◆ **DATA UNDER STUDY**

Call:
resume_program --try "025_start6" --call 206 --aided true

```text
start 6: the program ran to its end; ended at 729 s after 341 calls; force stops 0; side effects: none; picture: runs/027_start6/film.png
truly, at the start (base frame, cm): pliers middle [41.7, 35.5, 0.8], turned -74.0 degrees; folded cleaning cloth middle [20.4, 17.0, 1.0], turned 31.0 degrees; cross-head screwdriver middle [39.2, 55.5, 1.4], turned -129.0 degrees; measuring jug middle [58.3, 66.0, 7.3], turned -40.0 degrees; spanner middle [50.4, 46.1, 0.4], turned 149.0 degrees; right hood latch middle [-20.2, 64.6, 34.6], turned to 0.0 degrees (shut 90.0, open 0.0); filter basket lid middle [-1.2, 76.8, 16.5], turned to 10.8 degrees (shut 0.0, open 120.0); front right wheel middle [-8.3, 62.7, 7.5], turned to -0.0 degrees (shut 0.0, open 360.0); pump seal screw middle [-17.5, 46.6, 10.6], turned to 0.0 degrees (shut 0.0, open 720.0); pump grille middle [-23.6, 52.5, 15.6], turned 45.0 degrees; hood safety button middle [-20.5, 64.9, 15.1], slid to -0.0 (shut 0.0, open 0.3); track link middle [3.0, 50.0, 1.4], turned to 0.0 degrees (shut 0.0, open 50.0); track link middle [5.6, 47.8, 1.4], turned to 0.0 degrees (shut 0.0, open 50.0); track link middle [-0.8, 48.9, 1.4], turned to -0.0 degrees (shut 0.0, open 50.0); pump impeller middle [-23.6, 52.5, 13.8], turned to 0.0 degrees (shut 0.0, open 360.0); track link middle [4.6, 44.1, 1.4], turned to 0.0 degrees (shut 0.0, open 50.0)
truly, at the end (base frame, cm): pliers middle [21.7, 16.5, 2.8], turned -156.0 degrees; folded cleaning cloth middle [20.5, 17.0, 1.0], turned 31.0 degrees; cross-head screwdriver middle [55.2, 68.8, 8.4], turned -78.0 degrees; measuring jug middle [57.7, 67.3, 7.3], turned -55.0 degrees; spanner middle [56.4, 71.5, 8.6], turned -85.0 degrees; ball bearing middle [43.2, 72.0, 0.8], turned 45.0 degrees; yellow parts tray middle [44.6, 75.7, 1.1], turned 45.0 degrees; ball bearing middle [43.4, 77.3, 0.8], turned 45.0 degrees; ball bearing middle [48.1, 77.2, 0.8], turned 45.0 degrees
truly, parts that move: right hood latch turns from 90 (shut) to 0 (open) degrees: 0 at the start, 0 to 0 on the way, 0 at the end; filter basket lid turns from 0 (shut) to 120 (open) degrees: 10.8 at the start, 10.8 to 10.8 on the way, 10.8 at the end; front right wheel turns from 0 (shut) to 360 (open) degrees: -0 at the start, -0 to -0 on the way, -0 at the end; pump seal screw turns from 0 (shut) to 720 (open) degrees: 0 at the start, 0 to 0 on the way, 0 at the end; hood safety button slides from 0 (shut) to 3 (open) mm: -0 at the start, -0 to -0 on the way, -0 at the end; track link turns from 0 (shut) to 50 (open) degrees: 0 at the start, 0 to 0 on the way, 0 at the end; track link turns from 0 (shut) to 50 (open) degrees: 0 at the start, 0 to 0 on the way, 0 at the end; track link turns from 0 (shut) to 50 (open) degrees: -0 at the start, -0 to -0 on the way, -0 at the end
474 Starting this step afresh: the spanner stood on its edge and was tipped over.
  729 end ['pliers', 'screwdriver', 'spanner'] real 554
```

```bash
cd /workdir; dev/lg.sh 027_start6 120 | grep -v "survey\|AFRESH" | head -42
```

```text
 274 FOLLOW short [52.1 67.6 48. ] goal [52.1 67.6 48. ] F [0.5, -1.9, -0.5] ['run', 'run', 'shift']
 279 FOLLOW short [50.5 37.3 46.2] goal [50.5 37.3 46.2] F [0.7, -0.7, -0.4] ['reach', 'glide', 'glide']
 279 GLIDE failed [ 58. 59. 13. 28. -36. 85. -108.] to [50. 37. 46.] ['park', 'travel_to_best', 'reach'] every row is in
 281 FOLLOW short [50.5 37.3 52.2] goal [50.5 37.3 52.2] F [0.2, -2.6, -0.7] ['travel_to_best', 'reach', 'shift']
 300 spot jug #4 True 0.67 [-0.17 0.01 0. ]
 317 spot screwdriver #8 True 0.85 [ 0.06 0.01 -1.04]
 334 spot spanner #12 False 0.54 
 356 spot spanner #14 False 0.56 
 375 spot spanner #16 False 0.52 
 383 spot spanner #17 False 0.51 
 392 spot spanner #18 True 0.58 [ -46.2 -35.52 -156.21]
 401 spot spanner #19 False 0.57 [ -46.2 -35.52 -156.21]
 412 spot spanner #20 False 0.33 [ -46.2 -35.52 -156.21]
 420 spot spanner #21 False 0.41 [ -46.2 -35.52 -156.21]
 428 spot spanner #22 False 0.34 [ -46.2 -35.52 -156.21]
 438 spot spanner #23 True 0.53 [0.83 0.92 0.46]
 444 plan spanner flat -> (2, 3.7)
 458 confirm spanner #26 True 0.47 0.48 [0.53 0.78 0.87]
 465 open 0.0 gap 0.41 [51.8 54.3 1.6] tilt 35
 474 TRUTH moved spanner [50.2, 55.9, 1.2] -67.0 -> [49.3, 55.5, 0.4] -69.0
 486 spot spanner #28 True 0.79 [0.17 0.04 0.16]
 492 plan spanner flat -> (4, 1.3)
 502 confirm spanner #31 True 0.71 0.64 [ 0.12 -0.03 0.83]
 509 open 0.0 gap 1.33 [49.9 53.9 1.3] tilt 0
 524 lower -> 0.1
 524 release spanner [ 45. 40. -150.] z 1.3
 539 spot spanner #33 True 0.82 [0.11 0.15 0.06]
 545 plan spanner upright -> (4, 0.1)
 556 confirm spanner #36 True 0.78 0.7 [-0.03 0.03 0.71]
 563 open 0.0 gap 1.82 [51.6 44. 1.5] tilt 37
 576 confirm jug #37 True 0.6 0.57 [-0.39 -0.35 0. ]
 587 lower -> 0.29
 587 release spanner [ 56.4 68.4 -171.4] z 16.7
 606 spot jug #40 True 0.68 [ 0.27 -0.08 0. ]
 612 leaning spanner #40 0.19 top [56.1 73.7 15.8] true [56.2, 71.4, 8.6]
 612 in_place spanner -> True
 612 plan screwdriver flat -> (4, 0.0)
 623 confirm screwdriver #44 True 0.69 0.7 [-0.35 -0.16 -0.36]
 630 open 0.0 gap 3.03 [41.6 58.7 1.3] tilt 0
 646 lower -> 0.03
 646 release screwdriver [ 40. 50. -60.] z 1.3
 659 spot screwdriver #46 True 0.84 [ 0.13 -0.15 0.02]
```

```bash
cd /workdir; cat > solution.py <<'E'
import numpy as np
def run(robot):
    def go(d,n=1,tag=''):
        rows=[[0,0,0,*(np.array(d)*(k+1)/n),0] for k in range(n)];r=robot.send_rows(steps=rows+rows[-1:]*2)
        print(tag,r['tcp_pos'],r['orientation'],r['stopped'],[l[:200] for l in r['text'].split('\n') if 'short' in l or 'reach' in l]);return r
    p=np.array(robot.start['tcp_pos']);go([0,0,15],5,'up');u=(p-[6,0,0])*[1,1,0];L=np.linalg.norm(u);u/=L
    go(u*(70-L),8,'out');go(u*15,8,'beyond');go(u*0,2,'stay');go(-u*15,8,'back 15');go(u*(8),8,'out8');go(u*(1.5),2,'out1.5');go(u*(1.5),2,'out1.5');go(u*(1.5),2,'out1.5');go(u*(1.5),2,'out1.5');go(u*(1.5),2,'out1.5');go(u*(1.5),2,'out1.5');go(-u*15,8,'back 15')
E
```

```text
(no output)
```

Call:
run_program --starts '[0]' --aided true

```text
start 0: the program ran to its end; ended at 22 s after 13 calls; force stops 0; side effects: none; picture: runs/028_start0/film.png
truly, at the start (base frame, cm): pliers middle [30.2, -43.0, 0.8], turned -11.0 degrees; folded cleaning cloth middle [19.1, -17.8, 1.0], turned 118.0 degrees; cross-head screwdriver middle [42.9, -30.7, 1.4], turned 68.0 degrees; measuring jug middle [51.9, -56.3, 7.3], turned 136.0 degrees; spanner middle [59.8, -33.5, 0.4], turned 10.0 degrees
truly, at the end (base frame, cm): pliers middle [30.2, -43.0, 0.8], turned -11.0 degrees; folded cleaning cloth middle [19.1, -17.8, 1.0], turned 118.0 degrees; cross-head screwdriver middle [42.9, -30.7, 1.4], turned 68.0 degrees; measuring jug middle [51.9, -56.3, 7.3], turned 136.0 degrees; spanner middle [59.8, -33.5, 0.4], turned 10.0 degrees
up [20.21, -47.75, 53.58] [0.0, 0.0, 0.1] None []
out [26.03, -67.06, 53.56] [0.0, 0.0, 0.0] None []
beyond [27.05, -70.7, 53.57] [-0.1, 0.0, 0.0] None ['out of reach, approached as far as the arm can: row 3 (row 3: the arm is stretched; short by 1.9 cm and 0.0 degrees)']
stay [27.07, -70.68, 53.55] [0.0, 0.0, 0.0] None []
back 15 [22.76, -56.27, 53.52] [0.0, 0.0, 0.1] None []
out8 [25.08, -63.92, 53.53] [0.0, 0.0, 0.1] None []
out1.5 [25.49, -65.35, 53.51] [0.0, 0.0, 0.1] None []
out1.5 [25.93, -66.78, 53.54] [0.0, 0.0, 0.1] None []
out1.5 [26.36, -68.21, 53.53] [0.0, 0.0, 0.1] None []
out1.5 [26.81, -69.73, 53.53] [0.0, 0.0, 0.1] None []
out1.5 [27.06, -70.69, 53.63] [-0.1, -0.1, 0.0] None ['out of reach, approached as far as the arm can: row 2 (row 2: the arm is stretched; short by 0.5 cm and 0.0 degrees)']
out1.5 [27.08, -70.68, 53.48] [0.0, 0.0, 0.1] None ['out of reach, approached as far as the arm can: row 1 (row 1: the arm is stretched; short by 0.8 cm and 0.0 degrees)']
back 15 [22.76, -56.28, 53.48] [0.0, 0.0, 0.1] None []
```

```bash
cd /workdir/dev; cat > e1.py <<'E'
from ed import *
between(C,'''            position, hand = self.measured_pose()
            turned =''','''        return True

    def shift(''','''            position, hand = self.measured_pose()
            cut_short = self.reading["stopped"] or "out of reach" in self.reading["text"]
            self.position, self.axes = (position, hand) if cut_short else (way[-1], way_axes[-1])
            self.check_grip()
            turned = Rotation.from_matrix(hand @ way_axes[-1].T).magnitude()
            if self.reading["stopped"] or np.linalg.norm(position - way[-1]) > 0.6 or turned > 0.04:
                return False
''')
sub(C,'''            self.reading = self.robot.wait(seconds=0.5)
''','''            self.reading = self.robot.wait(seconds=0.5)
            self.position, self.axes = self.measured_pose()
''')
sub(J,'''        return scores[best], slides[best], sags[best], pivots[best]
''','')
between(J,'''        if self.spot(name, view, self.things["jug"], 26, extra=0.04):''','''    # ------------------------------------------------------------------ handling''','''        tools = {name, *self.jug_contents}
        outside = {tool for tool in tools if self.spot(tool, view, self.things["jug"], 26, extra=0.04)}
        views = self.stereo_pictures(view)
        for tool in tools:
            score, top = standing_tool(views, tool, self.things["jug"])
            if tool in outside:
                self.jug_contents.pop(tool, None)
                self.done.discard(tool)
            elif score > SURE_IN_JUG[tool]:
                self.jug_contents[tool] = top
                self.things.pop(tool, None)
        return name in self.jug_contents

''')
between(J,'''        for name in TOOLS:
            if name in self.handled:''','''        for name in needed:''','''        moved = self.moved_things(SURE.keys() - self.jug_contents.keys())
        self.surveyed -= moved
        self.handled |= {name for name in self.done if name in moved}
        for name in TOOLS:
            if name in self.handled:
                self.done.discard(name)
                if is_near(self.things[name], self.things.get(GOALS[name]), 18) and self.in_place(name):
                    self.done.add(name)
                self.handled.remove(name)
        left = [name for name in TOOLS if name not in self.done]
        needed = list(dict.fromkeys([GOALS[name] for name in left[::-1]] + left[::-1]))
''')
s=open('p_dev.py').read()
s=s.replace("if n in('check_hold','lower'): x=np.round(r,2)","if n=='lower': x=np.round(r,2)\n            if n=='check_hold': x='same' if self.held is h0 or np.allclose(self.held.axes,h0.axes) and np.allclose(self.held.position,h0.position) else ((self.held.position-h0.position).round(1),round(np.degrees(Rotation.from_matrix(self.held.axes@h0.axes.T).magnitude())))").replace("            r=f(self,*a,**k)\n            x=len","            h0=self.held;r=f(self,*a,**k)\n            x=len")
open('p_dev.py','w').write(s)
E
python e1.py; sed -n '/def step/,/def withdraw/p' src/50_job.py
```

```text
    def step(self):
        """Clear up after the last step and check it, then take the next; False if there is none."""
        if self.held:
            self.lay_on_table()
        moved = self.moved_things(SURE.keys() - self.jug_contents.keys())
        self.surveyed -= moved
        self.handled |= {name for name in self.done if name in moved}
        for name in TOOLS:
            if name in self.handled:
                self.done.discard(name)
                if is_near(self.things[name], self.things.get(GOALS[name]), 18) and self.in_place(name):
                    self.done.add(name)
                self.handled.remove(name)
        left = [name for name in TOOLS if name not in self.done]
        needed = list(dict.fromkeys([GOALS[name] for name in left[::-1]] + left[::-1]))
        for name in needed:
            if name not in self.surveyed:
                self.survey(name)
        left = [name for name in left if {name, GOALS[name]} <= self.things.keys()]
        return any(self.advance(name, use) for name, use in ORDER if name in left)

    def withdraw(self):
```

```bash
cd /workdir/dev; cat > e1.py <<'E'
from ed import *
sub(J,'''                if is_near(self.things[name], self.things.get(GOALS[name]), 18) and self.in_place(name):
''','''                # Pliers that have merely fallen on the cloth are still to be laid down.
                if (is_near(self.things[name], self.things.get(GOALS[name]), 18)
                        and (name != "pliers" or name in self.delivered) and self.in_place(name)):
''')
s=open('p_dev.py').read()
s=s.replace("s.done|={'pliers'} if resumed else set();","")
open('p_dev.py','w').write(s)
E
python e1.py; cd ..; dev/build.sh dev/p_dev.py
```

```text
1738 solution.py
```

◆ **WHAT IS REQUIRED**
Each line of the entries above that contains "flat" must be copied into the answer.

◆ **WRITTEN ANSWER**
 444 plan spanner flat -> (2, 3.7)
 492 plan spanner flat -> (4, 1.3)
 612 plan screwdriver flat -> (4, 0.0)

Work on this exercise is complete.